Hello and welcome to my blog!  Despite being pretty technologically forward thinking, this is my first blog.  I guess that the purpose of this blog is to be able to say the things that I can't (or won't say) to people that I know in real life.  It will probably be filled with a good deal of sarcasm and some profanity too.  If you can handle those things, please read on!

So this blog is going to be about infertility.  Or, more specifically, healing from the scars that infertility has carved into my heart.  My blog title comes from a Pink song (Just Give Me a Reason), which actually has nothing to do with infertility, but the words really spoke to me because for a long time I've felt broken, but the reality is that I'm just bent.  (And still Fuckin' Perfect, according to another Pink song)
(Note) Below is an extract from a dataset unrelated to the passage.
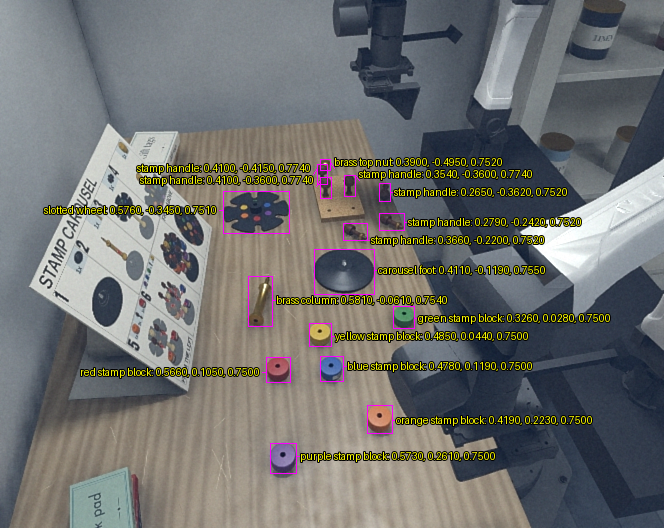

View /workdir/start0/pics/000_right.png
Even amongst infertility people, I don't really fit in.  We're not pursing treatment and we're not really trying anymore either.  My husband and I decided that we wanted to start our family two years ago, which doesn't seem like that long, but this past winter we went through infertility testing and I received a diagnosis of Diminished Ovarian Reserve (missed a POF diagnosis by thismuch), a partially blocked tube, and probable endometriosis, so suffice to say that our chances of naturally conceiving are roughly equivalent to being struck by lightening.  We've also elected not to pursue any fertility treatments.  A number of factors played into this decision, and I'll probably get into some of that at some point on this blog, but I am confident in our decision not to pursue treatment and so is my husband.  So where does this leave us now?  I guess you could say that we are still trying (in the loosest possible sense of the word); we're having regular, unprotected sex, but I'm not temping, charting, peeing on things, seeking treatment, etc.  We'll be thrilled if it happens but understand that it's not likely to.  I'm also working on coming to terms with a child free life, which is probably going to be the biggest part of this blog.